Menurut Skinner (dalam Ritzer, 2009 : 70),
bahwa untuk tidak menjadikan sosiologi sebagai objek studi yang bersifat
mistik, dan menjauhkannya dari objek studi berupa barang sesuatu yang
konkrit-realistis, maka paradigma naturalistik adalah yang tepat untuk digunakan. Selanjutnya
dikatakan bahwa objek
studi sosiologi yang konkrit-realistis itu adalah perilaku manusia yang tampak
serta kemungkinan perulangannya (behavior of man and contingencies of
reinforcement).
3. Metode Fenomenologi
Fenomenologi berasal dari kata phenomenon
(bahasa Inggris) artinya yang tampil terlihat jelas dihadapan kita. Suatu
phenomenon dapat tampil dalam pikiran kita, sejauh dia jelas bagi kita. Selain
merupakan pemikiran filsafat, fenomenologi juga merupakan suatu metode dalam
alur berpikir manusia (Siregar,2005).
Fenomenologi diartikan sebagai ; (1)
pengalaman subjektif atau fenomenologikal, dan (2) suatu studi tentang
kesadaran dari perspektif pokok dari seseorang (Husserl,1970).

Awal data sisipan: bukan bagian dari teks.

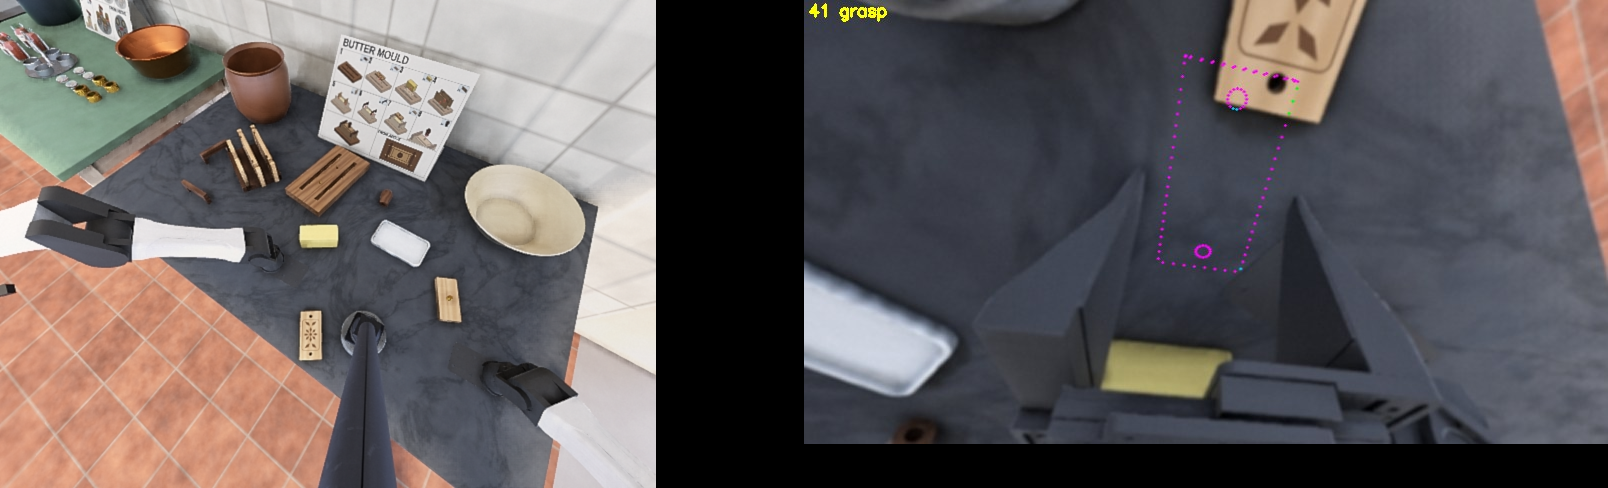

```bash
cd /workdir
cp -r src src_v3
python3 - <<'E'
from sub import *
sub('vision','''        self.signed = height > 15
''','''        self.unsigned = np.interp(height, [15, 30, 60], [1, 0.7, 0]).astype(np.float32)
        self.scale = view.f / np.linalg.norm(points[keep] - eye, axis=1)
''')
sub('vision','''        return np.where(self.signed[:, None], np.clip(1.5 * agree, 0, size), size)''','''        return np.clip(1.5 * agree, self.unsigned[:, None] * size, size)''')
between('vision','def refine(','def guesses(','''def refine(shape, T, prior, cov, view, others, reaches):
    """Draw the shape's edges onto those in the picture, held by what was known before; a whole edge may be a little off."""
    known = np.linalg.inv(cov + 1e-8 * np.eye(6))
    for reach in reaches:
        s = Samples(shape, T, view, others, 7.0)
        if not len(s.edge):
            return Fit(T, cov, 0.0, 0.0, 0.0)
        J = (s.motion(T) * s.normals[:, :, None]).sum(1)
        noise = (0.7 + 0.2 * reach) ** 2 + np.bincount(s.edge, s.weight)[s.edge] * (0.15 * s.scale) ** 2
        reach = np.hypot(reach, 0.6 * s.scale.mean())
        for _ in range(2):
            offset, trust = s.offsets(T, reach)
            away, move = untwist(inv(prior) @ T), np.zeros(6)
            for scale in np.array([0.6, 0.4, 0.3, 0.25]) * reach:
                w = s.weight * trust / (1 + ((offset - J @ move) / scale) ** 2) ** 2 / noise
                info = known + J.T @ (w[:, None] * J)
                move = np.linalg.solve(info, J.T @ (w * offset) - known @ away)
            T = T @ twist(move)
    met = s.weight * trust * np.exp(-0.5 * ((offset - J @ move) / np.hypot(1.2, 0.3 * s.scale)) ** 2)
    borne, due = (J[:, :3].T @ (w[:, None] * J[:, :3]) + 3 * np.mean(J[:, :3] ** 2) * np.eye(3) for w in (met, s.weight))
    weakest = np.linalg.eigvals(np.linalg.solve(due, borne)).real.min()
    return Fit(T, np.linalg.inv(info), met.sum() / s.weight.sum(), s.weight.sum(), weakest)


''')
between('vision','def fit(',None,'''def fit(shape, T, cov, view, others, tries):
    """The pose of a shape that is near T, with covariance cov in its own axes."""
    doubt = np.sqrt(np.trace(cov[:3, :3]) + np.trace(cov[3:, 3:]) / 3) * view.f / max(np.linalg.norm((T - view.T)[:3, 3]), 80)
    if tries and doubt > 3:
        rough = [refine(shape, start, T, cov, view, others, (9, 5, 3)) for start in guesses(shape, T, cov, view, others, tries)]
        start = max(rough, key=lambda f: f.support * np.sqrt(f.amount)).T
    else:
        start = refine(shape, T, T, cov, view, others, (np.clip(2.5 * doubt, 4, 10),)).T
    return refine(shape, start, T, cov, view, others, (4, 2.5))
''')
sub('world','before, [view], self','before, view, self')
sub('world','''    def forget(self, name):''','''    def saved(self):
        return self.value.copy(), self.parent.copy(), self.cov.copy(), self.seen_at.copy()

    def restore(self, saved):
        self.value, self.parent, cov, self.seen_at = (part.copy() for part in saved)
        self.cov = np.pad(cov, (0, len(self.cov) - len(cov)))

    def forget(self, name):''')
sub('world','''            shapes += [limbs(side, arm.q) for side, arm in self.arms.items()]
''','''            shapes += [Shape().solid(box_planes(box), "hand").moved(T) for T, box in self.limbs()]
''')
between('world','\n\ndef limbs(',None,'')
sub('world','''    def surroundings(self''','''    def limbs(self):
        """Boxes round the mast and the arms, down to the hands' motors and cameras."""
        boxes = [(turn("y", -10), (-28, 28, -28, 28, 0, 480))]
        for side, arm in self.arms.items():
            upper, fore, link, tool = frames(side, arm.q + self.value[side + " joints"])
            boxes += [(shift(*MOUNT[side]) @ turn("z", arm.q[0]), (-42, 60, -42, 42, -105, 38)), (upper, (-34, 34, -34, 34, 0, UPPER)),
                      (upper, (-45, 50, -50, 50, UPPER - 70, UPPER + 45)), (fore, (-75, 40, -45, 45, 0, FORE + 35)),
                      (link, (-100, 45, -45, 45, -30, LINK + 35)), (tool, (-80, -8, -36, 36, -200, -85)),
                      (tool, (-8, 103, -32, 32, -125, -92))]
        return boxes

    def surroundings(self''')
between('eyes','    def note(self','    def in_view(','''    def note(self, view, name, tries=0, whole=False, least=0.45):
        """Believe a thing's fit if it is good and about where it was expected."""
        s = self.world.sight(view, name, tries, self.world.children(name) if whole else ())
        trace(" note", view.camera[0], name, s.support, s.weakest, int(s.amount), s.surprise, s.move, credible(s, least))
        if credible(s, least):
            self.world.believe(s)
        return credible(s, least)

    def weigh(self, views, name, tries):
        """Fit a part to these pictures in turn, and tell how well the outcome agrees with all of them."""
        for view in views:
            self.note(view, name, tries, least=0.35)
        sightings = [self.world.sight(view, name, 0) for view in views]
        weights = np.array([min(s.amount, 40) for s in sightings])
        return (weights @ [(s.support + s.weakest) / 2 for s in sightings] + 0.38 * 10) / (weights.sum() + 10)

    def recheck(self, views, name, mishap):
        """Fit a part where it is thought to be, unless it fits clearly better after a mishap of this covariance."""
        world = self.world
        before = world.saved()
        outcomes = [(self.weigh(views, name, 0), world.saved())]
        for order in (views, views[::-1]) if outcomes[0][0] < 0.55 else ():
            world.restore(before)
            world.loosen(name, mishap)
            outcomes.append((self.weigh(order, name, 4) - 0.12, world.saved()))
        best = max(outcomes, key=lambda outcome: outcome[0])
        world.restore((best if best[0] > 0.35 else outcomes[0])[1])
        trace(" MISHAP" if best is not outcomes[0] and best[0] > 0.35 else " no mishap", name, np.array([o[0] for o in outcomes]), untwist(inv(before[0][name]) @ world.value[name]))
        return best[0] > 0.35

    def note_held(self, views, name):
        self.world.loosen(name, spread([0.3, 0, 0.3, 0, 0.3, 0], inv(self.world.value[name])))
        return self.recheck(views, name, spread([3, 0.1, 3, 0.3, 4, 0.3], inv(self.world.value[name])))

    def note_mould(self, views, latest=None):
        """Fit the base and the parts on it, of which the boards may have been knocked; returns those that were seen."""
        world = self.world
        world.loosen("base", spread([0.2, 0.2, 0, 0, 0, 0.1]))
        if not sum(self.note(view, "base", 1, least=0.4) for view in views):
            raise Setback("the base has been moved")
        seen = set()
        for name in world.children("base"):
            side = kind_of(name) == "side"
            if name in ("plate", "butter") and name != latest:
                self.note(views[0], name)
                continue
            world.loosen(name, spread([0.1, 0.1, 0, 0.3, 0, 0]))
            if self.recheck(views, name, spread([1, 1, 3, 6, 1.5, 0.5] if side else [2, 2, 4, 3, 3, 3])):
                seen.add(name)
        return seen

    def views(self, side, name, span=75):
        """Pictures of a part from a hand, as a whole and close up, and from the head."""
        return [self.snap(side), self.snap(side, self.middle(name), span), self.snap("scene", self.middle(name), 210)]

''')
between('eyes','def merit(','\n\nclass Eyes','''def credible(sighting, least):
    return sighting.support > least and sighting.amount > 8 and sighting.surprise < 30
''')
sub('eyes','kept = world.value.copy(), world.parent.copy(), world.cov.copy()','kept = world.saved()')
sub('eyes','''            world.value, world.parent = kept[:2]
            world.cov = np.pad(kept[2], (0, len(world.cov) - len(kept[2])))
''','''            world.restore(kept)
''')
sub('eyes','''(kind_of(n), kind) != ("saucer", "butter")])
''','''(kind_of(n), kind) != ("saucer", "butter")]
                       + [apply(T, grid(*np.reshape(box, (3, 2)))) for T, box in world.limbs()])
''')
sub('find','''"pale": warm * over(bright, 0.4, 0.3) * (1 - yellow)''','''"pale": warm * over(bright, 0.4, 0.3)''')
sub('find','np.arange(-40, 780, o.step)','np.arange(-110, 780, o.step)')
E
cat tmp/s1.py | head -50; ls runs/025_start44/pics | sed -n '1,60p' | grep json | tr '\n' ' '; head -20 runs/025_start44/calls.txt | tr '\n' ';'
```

Peneliti dalam pandangan fenomenologis
berusaha memahami arti peristiwa dan kaitan-kaitannya terhadap orang-orang yang
berada dalam situasi tertentu. Filsafat fenomenologi merupakan suatu pemikiran
filosofis yang dipakai terutama berhubungan dengan usaha mencari penyelesaian
hubungan lahiriah, alamiah dengan ciptaan alam di dalam dunia kehidupan.
Manusia diharapkan selalu mengingat sisi batin/kejiwaannya ketika ia bermaksud
mengembangkan ilmu pengetahuan demi kesejahteraan ummat manusia secara utuh
meliputi jiwa dan raganya, lahir dan bathin, atau fisik dan nonfisik.
Dalam pandangan fenomenologi, manusia tidak hanya hidup dalam
dunia relasi biologis dan cultural, tetapi juga dalam dunia relasi sosial,
yakni suatu realitas yang memiliki kualitasnya tersendiri dan berbeda dengan
realitas budaya dan biologis. Kualitas-kualitas yang membedakan realitas sosial
adalah wilayah–wilayah mental, yang dihasilkan dari proses kehidupan bersama.
Dalam suatu penelitian ilmiah peneliti tidak
secara langsung berhadapan dengan data yang secara langsung menyajikan makna
yang dapat ditangkap oleh peneliti. Peneliti berupaya untuk menangkap makna pada objek penelitian melalui gejala-gejala
yang ditangkap oleh peneliti. Fenomenologi tidak berasumsi bahwa peneliti
mengetahui sesuatu bagi orang-orang atau objek yang sedang diteliti. Tujuan subjek peneliti, yaitu melihat dari segi makna
yang dikandung oleh objek atau dari segi pandangan nilai yang ada pada objek
adalah cara yang digunakan oleh peneliti dalam mengungkap nilai yang terkandung
dalam objek penelitian.
Menurut Gunawan Tjahjono (1999), Metode fenomenologi adalah suatu prosedur
kognitif yang khusus, berdasarkan intuisi dalam pengamatan intelektual terhadap
objek. Intuisi ini mengacu pada yang diberikan. Aturan utama fenomenologi
adalah “kembali kepada benda itu sendiri”. Dalam hal ini, benda itu berarti
yang diberikan (atau yang dihadapi). Untuk itu perlu dilaksanakan tiga reduksi.:
Pertama, reduksi dari seluruh subyektivitas, karena
apa yang diperlukan disini adalah pendapat obyektif. Ini berarti seseorang
mengamati apa adanya yang dihadapinya dan kosentrasikan ke hal itu saja dengan
menghilangkan segala prasangka (jika ada) yang telah merasuki benak kita.
Kedua, reduksi dari seluruh pengetahuan yang ada
seperti teori, hipotesis, bukti yang diperoleh dari sumber lain. Sehingga data
atau informasi yang didapatkan pada saat itu merupakan satu-satunya acuan
Ketiga, reduksi dari seluruh tradisi yang ada,
seperti yang pernah diartikan orang lain tentang obyek tersebut. Kita harus
memiki keyakinan bahwa apapun yang kita dapatkan sekarang itu adalah relitasnya .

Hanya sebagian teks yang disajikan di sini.